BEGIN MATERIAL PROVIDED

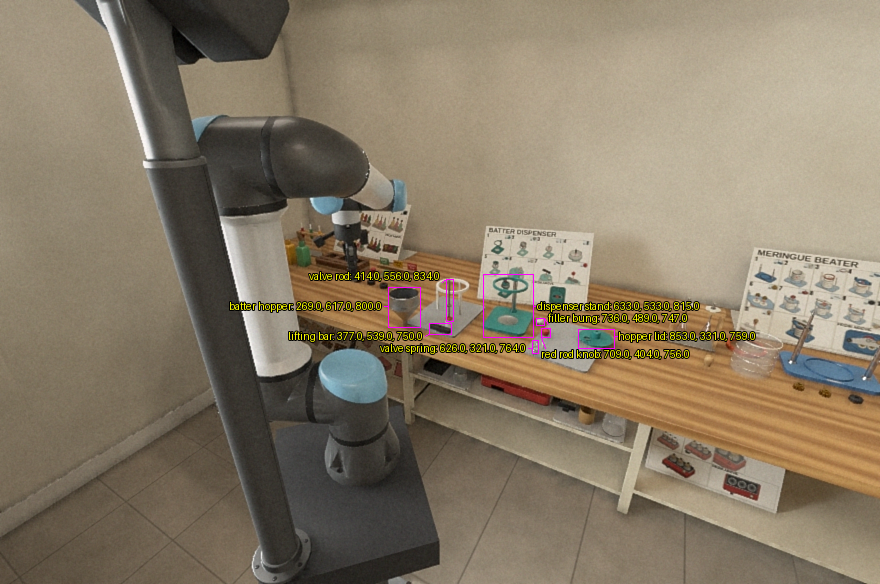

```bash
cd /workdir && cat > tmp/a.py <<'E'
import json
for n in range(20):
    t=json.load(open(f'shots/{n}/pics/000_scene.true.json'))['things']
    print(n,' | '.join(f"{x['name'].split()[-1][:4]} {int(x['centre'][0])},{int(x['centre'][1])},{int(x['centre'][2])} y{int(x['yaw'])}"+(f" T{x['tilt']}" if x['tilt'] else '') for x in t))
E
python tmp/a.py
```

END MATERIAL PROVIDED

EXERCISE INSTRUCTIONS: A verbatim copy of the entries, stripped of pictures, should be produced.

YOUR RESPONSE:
```bash
cd /workdir && cat > tmp/a.py <<'E'
import json
for n in range(20):
    t=json.load(open(f'shots/{n}/pics/000_scene.true.json'))['things']
    print(n,' | '.join(f"{x['name'].split()[-1][:4]} {int(x['centre'][0])},{int(x['centre'][1])},{int(x['centre'][2])} y{int(x['yaw'])}"+(f" T{x['tilt']}" if x['tilt'] else '') for x in t))
E
python tmp/a.py
```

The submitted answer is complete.